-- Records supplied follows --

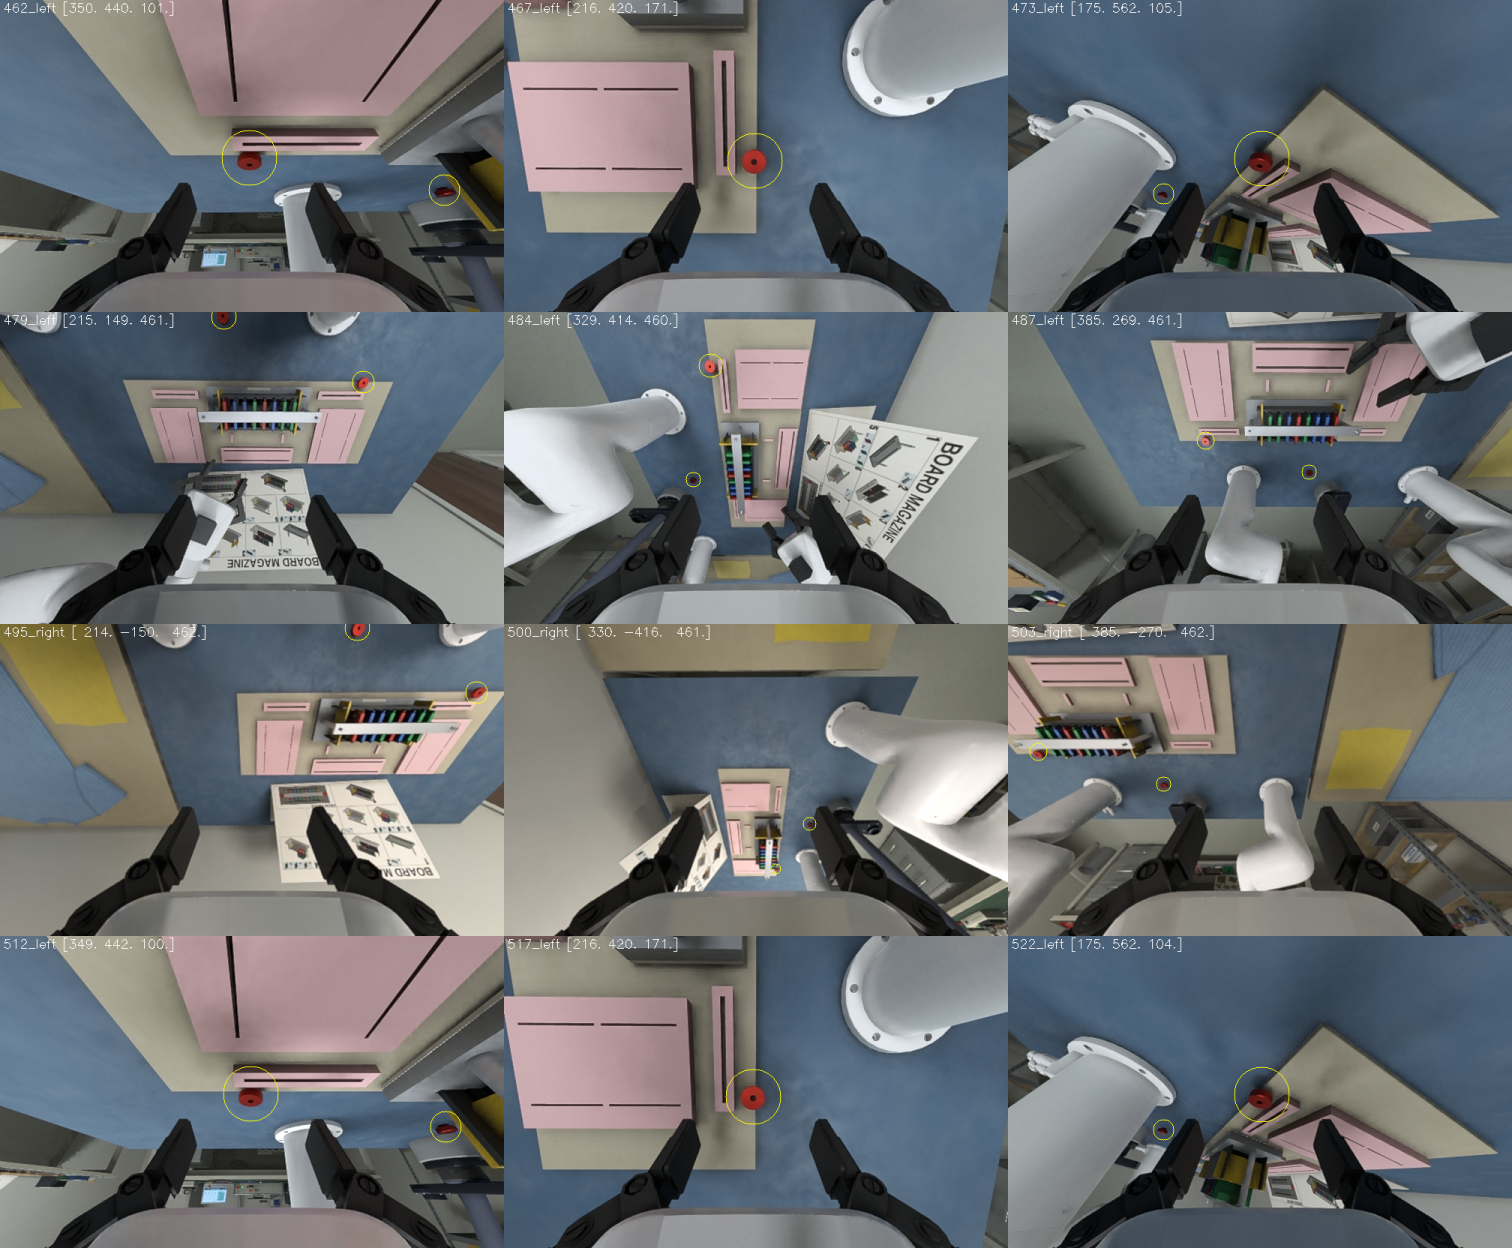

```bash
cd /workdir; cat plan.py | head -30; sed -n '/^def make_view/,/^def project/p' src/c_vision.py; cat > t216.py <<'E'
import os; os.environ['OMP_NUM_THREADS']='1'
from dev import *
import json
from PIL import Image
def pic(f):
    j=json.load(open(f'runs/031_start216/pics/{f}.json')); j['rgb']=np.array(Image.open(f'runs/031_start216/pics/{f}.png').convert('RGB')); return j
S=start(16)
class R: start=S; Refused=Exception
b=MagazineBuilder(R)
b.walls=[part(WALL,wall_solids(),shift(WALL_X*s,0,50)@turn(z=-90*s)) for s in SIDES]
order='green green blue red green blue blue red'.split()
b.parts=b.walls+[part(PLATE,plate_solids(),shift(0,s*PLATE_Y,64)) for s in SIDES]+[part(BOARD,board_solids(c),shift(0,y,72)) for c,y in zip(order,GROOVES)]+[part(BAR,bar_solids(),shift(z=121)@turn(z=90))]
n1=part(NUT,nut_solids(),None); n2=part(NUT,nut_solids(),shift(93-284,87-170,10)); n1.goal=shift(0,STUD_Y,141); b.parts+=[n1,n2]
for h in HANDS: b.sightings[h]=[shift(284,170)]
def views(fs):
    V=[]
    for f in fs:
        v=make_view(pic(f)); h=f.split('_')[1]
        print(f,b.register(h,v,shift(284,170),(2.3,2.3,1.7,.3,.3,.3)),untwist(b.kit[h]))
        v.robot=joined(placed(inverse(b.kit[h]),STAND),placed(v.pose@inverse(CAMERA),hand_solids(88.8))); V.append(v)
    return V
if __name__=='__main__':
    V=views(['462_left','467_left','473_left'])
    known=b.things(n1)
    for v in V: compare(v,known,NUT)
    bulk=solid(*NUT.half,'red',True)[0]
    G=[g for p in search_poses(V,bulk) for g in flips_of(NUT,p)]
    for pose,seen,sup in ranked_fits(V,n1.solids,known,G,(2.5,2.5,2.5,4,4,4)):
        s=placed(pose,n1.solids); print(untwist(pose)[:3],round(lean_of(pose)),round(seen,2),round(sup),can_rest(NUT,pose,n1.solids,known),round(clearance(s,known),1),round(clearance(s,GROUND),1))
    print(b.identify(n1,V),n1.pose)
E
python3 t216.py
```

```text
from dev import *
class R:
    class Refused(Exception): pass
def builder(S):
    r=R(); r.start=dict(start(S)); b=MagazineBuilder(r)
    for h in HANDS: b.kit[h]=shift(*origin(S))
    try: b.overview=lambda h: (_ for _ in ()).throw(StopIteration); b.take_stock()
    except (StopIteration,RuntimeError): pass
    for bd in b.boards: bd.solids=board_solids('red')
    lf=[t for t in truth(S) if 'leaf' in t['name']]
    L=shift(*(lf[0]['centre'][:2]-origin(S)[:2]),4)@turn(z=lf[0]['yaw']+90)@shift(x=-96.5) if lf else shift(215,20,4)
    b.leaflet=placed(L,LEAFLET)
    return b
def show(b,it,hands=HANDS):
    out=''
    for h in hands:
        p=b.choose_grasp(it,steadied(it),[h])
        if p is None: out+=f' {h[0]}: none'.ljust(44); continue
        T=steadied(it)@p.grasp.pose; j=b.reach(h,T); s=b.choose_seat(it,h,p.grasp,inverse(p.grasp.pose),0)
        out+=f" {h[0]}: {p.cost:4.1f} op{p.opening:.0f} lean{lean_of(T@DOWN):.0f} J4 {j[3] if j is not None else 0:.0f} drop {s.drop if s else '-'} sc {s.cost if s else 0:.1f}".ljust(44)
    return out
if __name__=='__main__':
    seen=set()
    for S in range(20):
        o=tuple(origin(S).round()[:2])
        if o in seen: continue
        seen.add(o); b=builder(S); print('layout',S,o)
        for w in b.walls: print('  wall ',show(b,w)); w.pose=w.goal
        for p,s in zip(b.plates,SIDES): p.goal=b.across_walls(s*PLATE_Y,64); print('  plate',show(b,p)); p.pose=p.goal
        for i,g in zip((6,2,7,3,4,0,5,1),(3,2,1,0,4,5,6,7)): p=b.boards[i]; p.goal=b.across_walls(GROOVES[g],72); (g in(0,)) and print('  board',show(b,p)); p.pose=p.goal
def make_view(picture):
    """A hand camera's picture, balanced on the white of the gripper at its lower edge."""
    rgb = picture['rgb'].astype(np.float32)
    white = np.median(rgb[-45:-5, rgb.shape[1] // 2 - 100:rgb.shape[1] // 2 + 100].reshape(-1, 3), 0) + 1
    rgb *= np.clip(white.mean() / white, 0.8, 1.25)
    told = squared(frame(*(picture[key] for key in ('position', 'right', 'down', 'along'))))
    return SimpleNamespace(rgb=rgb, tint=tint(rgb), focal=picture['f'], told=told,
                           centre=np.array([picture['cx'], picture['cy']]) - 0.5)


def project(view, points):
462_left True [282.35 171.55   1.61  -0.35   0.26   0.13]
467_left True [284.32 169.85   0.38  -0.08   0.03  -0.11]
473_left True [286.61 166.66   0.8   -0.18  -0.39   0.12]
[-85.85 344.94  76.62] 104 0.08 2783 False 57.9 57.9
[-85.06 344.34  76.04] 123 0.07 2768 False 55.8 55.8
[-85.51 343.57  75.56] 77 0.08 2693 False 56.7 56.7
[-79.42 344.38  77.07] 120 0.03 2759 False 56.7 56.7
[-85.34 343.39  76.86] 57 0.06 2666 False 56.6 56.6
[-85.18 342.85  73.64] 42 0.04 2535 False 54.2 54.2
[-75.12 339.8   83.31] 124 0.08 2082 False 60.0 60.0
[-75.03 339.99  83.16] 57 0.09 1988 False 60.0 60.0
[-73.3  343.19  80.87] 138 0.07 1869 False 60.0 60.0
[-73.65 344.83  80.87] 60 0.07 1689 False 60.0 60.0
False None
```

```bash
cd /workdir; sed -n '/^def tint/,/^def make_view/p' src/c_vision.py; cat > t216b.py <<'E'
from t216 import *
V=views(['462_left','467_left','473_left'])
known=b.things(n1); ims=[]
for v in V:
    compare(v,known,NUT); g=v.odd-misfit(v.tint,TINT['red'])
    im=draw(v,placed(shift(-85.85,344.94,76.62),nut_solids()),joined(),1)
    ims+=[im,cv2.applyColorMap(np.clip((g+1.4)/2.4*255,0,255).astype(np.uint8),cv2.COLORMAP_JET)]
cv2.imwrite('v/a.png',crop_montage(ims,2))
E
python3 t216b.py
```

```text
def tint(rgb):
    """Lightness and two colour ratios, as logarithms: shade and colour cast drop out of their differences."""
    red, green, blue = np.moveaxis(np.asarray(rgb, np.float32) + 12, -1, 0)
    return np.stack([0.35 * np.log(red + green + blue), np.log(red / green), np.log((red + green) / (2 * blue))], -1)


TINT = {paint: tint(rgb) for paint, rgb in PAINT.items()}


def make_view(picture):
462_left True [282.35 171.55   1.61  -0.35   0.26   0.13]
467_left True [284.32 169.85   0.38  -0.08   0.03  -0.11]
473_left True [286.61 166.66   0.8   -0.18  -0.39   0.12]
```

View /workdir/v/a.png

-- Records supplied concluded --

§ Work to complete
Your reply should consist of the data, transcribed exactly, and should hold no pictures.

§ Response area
```bash
cd /workdir; cat plan.py | head -30; sed -n '/^def make_view/,/^def project/p' src/c_vision.py; cat > t216.py <<'E'
import os; os.environ['OMP_NUM_THREADS']='1'
from dev import *
import json
from PIL import Image
def pic(f):
    j=json.load(open(f'runs/031_start216/pics/{f}.json')); j['rgb']=np.array(Image.open(f'runs/031_start216/pics/{f}.png').convert('RGB')); return j
S=start(16)
class R: start=S; Refused=Exception
b=MagazineBuilder(R)
b.walls=[part(WALL,wall_solids(),shift(WALL_X*s,0,50)@turn(z=-90*s)) for s in SIDES]
order='green green blue red green blue blue red'.split()
b.parts=b.walls+[part(PLATE,plate_solids(),shift(0,s*PLATE_Y,64)) for s in SIDES]+[part(BOARD,board_solids(c),shift(0,y,72)) for c,y in zip(order,GROOVES)]+[part(BAR,bar_solids(),shift(z=121)@turn(z=90))]
n1=part(NUT,nut_solids(),None); n2=part(NUT,nut_solids(),shift(93-284,87-170,10)); n1.goal=shift(0,STUD_Y,141); b.parts+=[n1,n2]
for h in HANDS: b.sightings[h]=[shift(284,170)]
def views(fs):
    V=[]
    for f in fs:
        v=make_view(pic(f)); h=f.split('_')[1]
        print(f,b.register(h,v,shift(284,170),(2.3,2.3,1.7,.3,.3,.3)),untwist(b.kit[h]))
        v.robot=joined(placed(inverse(b.kit[h]),STAND),placed(v.pose@inverse(CAMERA),hand_solids(88.8))); V.append(v)
    return V
if __name__=='__main__':
    V=views(['462_left','467_left','473_left'])
    known=b.things(n1)
    for v in V: compare(v,known,NUT)
    bulk=solid(*NUT.half,'red',True)[0]
    G=[g for p in search_poses(V,bulk) for g in flips_of(NUT,p)]
    for pose,seen,sup in ranked_fits(V,n1.solids,known,G,(2.5,2.5,2.5,4,4,4)):
        s=placed(pose,n1.solids); print(untwist(pose)[:3],round(lean_of(pose)),round(seen,2),round(sup),can_rest(NUT,pose,n1.solids,known),round(clearance(s,known),1),round(clearance(s,GROUND),1))
    print(b.identify(n1,V),n1.pose)
E
python3 t216.py
```

```text
from dev import *
class R:
    class Refused(Exception): pass
def builder(S):
    r=R(); r.start=dict(start(S)); b=MagazineBuilder(r)
    for h in HANDS: b.kit[h]=shift(*origin(S))
    try: b.overview=lambda h: (_ for _ in ()).throw(StopIteration); b.take_stock()
    except (StopIteration,RuntimeError): pass
    for bd in b.boards: bd.solids=board_solids('red')
    lf=[t for t in truth(S) if 'leaf' in t['name']]
    L=shift(*(lf[0]['centre'][:2]-origin(S)[:2]),4)@turn(z=lf[0]['yaw']+90)@shift(x=-96.5) if lf else shift(215,20,4)
    b.leaflet=placed(L,LEAFLET)
    return b
def show(b,it,hands=HANDS):
    out=''
    for h in hands:
        p=b.choose_grasp(it,steadied(it),[h])
        if p is None: out+=f' {h[0]}: none'.ljust(44); continue
        T=steadied(it)@p.grasp.pose; j=b.reach(h,T); s=b.choose_seat(it,h,p.grasp,inverse(p.grasp.pose),0)
        out+=f" {h[0]}: {p.cost:4.1f} op{p.opening:.0f} lean{lean_of(T@DOWN):.0f} J4 {j[3] if j is not None else 0:.0f} drop {s.drop if s else '-'} sc {s.cost if s else 0:.1f}".ljust(44)
    return out
if __name__=='__main__':
    seen=set()
    for S in range(20):
        o=tuple(origin(S).round()[:2])
        if o in seen: continue
        seen.add(o); b=builder(S); print('layout',S,o)
        for w in b.walls: print('  wall ',show(b,w)); w.pose=w.goal
        for p,s in zip(b.plates,SIDES): p.goal=b.across_walls(s*PLATE_Y,64); print('  plate',show(b,p)); p.pose=p.goal
        for i,g in zip((6,2,7,3,4,0,5,1),(3,2,1,0,4,5,6,7)): p=b.boards[i]; p.goal=b.across_walls(GROOVES[g],72); (g in(0,)) and print('  board',show(b,p)); p.pose=p.goal
def make_view(picture):
    """A hand camera's picture, balanced on the white of the gripper at its lower edge."""
    rgb = picture['rgb'].astype(np.float32)
    white = np.median(rgb[-45:-5, rgb.shape[1] // 2 - 100:rgb.shape[1] // 2 + 100].reshape(-1, 3), 0) + 1
    rgb *= np.clip(white.mean() / white, 0.8, 1.25)
    told = squared(frame(*(picture[key] for key in ('position', 'right', 'down', 'along'))))
    return SimpleNamespace(rgb=rgb, tint=tint(rgb), focal=picture['f'], told=told,
                           centre=np.array([picture['cx'], picture['cy']]) - 0.5)


def project(view, points):
462_left True [282.35 171.55   1.61  -0.35   0.26   0.13]
467_left True [284.32 169.85   0.38  -0.08   0.03  -0.11]
473_left True [286.61 166.66   0.8   -0.18  -0.39   0.12]
[-85.85 344.94  76.62] 104 0.08 2783 False 57.9 57.9
[-85.06 344.34  76.04] 123 0.07 2768 False 55.8 55.8
[-85.51 343.57  75.56] 77 0.08 2693 False 56.7 56.7
[-79.42 344.38  77.07] 120 0.03 2759 False 56.7 56.7
[-85.34 343.39  76.86] 57 0.06 2666 False 56.6 56.6
[-85.18 342.85  73.64] 42 0.04 2535 False 54.2 54.2
[-75.12 339.8   83.31] 124 0.08 2082 False 60.0 60.0
[-75.03 339.99  83.16] 57 0.09 1988 False 60.0 60.0
[-73.3  343.19  80.87] 138 0.07 1869 False 60.0 60.0
[-73.65 344.83  80.87] 60 0.07 1689 False 60.0 60.0
False None
```

```bash
cd /workdir; sed -n '/^def tint/,/^def make_view/p' src/c_vision.py; cat > t216b.py <<'E'
from t216 import *
V=views(['462_left','467_left','473_left'])
known=b.things(n1); ims=[]
for v in V:
    compare(v,known,NUT); g=v.odd-misfit(v.tint,TINT['red'])
    im=draw(v,placed(shift(-85.85,344.94,76.62),nut_solids()),joined(),1)
    ims+=[im,cv2.applyColorMap(np.clip((g+1.4)/2.4*255,0,255).astype(np.uint8),cv2.COLORMAP_JET)]
cv2.imwrite('v/a.png',crop_montage(ims,2))
E
python3 t216b.py
```

```text
def tint(rgb):
    """Lightness and two colour ratios, as logarithms: shade and colour cast drop out of their differences."""
    red, green, blue = np.moveaxis(np.asarray(rgb, np.float32) + 12, -1, 0)
    return np.stack([0.35 * np.log(red + green + blue), np.log(red / green), np.log((red + green) / (2 * blue))], -1)


TINT = {paint: tint(rgb) for paint, rgb in PAINT.items()}


def make_view(picture):
462_left True [282.35 171.55   1.61  -0.35   0.26   0.13]
467_left True [284.32 169.85   0.38  -0.08   0.03  -0.11]
473_left True [286.61 166.66   0.8   -0.18  -0.39   0.12]
```

View /workdir/v/a.png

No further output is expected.